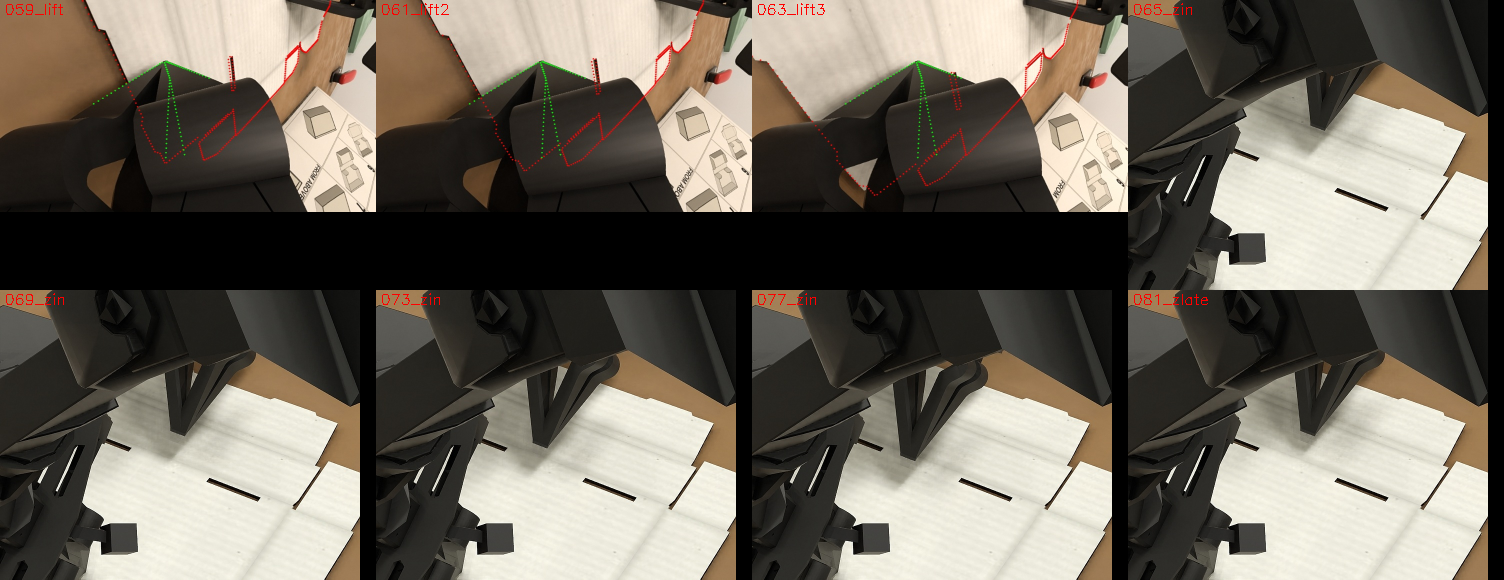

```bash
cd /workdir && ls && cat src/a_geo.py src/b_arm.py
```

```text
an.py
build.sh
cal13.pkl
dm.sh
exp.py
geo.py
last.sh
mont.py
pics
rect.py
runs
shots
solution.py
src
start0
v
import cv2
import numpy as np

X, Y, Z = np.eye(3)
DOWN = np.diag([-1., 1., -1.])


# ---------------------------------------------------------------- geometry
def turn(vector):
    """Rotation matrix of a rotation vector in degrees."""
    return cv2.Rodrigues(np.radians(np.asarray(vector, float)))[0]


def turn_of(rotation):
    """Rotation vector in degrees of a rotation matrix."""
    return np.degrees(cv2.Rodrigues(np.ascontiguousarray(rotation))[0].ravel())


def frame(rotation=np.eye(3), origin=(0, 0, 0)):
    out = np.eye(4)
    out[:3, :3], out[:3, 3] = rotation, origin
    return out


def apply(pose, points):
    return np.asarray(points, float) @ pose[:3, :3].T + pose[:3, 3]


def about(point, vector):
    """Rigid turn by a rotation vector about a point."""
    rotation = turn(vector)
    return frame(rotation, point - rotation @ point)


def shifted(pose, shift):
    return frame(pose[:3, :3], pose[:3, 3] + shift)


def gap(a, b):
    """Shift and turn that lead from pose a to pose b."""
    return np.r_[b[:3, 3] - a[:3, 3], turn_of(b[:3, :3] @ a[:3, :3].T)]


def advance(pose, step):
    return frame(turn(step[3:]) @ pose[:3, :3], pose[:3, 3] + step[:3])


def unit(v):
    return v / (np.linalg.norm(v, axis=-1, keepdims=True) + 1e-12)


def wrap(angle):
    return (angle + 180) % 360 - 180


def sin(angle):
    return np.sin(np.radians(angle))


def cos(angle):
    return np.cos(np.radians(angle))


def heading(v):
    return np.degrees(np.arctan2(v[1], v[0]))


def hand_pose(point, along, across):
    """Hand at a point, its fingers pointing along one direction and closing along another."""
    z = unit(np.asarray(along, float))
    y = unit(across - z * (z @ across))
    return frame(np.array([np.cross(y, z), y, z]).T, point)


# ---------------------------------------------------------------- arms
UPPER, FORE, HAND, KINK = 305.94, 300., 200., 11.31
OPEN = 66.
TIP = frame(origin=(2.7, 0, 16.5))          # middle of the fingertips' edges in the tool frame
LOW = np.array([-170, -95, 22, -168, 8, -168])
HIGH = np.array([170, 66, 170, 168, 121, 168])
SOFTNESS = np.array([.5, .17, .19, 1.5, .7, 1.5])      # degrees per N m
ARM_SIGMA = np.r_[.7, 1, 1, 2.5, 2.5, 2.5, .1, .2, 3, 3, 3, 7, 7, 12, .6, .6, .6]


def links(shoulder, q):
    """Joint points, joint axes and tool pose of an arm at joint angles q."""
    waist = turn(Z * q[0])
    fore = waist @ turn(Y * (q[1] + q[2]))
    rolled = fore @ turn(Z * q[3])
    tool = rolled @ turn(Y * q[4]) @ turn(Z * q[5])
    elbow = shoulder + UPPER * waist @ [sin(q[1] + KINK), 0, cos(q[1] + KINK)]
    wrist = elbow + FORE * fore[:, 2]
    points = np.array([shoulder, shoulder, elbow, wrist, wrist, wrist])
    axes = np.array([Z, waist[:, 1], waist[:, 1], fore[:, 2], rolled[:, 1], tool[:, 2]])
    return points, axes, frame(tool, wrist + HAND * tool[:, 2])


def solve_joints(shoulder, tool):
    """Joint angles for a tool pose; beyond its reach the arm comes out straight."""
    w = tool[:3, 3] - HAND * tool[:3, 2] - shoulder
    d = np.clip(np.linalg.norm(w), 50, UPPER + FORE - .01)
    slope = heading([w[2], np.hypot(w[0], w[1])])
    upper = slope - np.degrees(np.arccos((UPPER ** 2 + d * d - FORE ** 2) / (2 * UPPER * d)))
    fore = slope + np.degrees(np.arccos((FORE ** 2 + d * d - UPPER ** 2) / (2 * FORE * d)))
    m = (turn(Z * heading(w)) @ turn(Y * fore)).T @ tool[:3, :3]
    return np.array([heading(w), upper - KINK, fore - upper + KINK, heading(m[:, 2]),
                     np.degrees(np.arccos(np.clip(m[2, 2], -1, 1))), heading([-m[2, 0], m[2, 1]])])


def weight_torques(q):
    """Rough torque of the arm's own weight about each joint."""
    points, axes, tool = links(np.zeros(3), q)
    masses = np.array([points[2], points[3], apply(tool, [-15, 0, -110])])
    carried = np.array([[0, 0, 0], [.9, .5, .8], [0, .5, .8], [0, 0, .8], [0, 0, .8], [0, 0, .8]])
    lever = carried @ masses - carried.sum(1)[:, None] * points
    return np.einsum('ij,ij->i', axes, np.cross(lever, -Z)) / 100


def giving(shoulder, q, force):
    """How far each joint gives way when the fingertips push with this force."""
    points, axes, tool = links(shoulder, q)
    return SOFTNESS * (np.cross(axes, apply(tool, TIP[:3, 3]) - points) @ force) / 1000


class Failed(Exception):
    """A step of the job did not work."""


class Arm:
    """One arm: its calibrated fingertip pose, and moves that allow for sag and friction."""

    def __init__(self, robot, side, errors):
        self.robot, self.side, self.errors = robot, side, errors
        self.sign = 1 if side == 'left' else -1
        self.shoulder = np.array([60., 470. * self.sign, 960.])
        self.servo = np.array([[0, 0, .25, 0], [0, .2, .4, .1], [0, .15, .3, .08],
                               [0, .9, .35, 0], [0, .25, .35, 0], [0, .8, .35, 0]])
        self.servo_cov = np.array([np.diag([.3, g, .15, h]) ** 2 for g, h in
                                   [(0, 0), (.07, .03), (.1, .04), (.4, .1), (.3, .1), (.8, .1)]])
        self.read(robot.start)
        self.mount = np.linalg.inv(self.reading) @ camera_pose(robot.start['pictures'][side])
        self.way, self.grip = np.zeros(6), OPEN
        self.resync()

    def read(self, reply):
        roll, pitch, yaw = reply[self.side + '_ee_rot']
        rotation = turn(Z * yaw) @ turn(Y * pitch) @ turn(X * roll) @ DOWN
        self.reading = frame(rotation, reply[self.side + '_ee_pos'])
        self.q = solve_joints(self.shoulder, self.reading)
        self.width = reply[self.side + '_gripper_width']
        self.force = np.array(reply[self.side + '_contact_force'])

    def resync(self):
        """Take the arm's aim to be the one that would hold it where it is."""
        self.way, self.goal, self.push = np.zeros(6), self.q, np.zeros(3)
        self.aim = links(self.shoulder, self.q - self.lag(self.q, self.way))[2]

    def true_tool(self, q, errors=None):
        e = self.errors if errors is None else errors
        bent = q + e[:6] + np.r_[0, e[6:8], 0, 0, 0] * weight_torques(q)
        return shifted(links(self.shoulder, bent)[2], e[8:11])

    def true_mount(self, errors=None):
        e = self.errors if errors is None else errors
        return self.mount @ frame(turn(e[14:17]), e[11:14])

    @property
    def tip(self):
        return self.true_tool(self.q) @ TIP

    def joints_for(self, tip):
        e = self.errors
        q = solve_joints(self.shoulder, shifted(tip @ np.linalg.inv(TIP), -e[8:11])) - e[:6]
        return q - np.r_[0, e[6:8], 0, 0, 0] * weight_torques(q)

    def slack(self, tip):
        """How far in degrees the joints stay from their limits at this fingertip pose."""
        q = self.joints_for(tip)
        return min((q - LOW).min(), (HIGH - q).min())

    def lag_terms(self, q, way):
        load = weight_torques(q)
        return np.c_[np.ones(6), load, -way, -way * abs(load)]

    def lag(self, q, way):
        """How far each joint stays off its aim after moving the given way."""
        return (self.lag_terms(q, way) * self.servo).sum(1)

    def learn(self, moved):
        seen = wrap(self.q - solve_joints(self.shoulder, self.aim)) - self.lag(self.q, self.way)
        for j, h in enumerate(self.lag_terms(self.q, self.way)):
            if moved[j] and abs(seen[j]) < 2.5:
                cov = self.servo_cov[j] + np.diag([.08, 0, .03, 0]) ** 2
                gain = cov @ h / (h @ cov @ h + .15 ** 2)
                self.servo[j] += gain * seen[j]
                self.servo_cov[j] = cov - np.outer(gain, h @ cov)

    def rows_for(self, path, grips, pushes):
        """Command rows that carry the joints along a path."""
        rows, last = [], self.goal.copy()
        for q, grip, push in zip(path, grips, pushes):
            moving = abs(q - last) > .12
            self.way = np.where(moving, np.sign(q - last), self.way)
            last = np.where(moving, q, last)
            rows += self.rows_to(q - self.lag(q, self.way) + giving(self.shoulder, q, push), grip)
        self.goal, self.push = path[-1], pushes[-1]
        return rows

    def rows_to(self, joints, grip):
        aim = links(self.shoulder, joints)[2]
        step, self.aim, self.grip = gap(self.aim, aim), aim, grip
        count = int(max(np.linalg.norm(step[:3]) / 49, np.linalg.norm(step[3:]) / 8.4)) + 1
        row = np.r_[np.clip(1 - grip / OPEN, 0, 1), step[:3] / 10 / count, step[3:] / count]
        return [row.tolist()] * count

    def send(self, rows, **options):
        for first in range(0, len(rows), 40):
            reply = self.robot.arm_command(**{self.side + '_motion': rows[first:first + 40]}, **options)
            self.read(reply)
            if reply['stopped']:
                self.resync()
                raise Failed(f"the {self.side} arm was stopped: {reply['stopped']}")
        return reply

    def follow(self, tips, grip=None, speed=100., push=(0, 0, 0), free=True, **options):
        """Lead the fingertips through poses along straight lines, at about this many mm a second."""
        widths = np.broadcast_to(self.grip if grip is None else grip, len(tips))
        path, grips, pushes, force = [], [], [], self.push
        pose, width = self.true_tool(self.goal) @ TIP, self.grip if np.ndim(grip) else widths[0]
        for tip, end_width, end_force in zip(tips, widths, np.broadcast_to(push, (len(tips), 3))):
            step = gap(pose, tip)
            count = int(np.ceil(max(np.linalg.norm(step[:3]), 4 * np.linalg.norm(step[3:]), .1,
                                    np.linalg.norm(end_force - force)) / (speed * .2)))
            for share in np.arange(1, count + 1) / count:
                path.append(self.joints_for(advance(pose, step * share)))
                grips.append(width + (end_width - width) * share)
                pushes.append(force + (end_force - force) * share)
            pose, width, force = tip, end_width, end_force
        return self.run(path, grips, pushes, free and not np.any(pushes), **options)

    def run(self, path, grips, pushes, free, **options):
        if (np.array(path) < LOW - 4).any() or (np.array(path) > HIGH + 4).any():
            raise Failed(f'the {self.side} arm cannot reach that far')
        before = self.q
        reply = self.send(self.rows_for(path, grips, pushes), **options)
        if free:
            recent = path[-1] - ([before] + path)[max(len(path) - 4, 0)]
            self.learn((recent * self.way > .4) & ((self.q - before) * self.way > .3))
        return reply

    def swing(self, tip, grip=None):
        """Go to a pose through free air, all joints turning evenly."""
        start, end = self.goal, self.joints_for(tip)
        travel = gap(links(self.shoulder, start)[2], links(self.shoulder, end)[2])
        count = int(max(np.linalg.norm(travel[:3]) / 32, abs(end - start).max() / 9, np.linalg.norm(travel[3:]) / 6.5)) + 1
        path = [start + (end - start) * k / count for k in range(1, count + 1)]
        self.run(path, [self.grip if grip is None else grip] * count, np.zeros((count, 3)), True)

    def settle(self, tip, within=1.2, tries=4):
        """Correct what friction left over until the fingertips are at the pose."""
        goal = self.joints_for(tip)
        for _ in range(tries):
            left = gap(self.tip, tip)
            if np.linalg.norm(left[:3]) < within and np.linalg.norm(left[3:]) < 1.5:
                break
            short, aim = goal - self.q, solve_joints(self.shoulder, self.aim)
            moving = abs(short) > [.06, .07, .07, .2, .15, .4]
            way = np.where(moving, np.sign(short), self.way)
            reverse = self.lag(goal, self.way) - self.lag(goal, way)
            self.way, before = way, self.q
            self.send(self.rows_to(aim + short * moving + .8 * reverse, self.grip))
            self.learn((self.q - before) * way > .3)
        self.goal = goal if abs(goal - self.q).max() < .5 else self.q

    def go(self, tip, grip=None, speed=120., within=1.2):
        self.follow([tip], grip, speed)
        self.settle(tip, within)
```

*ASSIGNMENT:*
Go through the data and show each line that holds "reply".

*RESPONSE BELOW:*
    def read(self, reply):
        roll, pitch, yaw = reply[self.side + '_ee_rot']
        self.reading = frame(rotation, reply[self.side + '_ee_pos'])
        self.width = reply[self.side + '_gripper_width']
        self.force = np.array(reply[self.side + '_contact_force'])
            reply = self.robot.arm_command(**{self.side + '_motion': rows[first:first + 40]}, **options)
            self.read(reply)
            if reply['stopped']:
                raise Failed(f"the {self.side} arm was stopped: {reply['stopped']}")
        return reply
        reply = self.send(self.rows_for(path, grips, pushes), **options)
        return reply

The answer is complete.